FRANKFURT (Dow Jones)--Mit Aufschlägen hat der deutsche Aktienmarkt am Donnerstag geschlossen. Hauptgrund hierfür war die Ankündigung eines Pandemic Emergency Purchase Programme (PEPP) durch die EZB, was am Markt als ein "Whatever it takes 2.0" interpretiert wurde. Das neue Programm hat ein Volumen von zunächst 750 Milliarden Euro und wird bis mindestens Ende 2020 laufen. Daneben senkte die Bank of England erneut die Leitzinsen und erhöhte das Volumen der Anleihekäufe.


Der Einbruch des Philadelphia-Fed-Index machte die Anleger am Nachmittag genauso wenig nervös wie dies am Vormittag nach dem Einbruch des ifo-Geschäftsklimaindex der Fall gewesen war. Im Handel war von einem gewissen Gewöhnungseffekt die Rede. Analysten wiesen zudem darauf hin, dass den Einbrüchen der Daten in den kommenden Wochen noch zahlreiche weitere folgen werden. Der DAX gewann 2 Prozent auf 8.610 Punkte.


ifo mit stärkstem Einbruch seit 2009


Der ifo-Geschäftsklimaindex ist im März drastisch auf 87,7 von 96 eingebrochen und damit auf den tiefsten Stand seit 2009. Nach Einschätzung der Commerzbank deutet der Index darauf hin, dass Deutschlands Bruttoinlandsprodukt (BIP) im ersten Halbjahr "drastisch" zurückgehen wird. Der Philadelphia-Fed-Index stürzte derweil im März auf minus 12,7 von 36,7 Punkten ab und blieb damit weit unter der Prognose von 9.
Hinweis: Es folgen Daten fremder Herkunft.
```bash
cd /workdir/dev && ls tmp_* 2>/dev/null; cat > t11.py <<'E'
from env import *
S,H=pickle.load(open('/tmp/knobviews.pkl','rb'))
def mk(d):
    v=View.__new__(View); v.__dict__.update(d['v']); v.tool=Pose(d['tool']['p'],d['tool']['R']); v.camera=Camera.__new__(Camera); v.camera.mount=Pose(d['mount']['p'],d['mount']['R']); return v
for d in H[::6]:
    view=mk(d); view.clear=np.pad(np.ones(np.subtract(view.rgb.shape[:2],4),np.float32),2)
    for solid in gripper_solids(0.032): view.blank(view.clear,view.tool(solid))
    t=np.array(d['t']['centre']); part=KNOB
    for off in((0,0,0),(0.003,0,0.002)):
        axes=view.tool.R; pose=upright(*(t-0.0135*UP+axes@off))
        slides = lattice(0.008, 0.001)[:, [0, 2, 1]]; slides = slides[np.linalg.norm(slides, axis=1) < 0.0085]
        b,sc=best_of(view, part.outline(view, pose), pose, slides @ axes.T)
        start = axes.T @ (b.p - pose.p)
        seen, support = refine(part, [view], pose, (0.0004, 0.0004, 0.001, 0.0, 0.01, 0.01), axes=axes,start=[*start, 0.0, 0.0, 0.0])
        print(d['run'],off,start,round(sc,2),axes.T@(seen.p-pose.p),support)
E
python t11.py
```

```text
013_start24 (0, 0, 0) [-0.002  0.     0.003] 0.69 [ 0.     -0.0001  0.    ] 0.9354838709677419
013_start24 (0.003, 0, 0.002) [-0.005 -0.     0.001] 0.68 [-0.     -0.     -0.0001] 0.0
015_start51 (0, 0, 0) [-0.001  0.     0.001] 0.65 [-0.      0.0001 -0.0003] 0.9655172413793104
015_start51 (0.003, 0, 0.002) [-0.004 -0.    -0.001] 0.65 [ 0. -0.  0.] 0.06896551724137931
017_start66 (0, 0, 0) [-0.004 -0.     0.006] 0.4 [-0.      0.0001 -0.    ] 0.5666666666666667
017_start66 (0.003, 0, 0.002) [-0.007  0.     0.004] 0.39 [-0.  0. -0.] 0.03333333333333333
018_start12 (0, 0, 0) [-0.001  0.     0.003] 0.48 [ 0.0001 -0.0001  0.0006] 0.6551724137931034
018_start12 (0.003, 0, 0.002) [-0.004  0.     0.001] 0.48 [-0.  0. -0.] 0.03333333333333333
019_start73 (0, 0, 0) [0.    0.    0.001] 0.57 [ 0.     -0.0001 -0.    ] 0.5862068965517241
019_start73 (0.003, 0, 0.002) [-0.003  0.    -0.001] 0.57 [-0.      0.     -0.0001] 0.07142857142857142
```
Aus der Immobilienbranche legte Patrizia gute Zahlen vor, erhöhte die Dividende und startet einen Aktienrückkauf. Daneben bestätigte Vonovia, ausreichend Barmittel zu besitzen. Der Ausblick auf 2020 wurde bekräftigt. Patrizia verloren dennoch 0,5 Prozent, während es für Vonovia nach volatilem Verlauf um 6,8 Prozent nach oben ging. Deutsche Euroshop verloren 4,1 Prozent. Das Unternehmen hat die Dividende ausgesetzt.


Adidas erholten sich von dem jüngsten Ausverkauf mit einem Plus von 6,1 Prozent - trotz Coronakrise ist das Unternehmen zuversichtlich mit Blick auf die Wachstumsaussichten. Auch MTU Aero erholten sich mit Aufschlägen von 15,5 Prozent. Hier half auch eine Kaufempfehlung der Citigroup. Munich Re stiegen um 11,5 Prozent - auch gestützt von Aussagen der niederländischen Aegon. Wegen der Coronavirus-Krise sei es bislang zu keinen größeren Schadensforderungen gekommen.


Heidelbergcement brachen um 5,9 Prozent ein. Der Konzern hat bei Vorlage seiner Zahlen die Dividende angehoben, gibt allerdings keine Prognose für 2020 ab. Noch zu Jahresbeginn habe es nach leichtem Wachstum bei Umsatz und operativem Ergebnis ausgesehen, teilte der Baustoffkonzern mit.


Bei Osram scheint es kein Halten zu geben


Als gut wurden die Jahreszahlen für 2019 von Morphosys im Handel beschrieben. Die Aktie gewann 2,9 Prozent. Die Geschäftsschließungen bei Hugo Boss und der entsprechend kassierte Jahresausblick überraschten kaum, wie Händler sagten. Aber die Titel verloren dennoch nochmals 7,3 Prozent. Siemens Healthineers gewannen 9,7 Prozent. Trotz Corona laufe das Geschäft stabil.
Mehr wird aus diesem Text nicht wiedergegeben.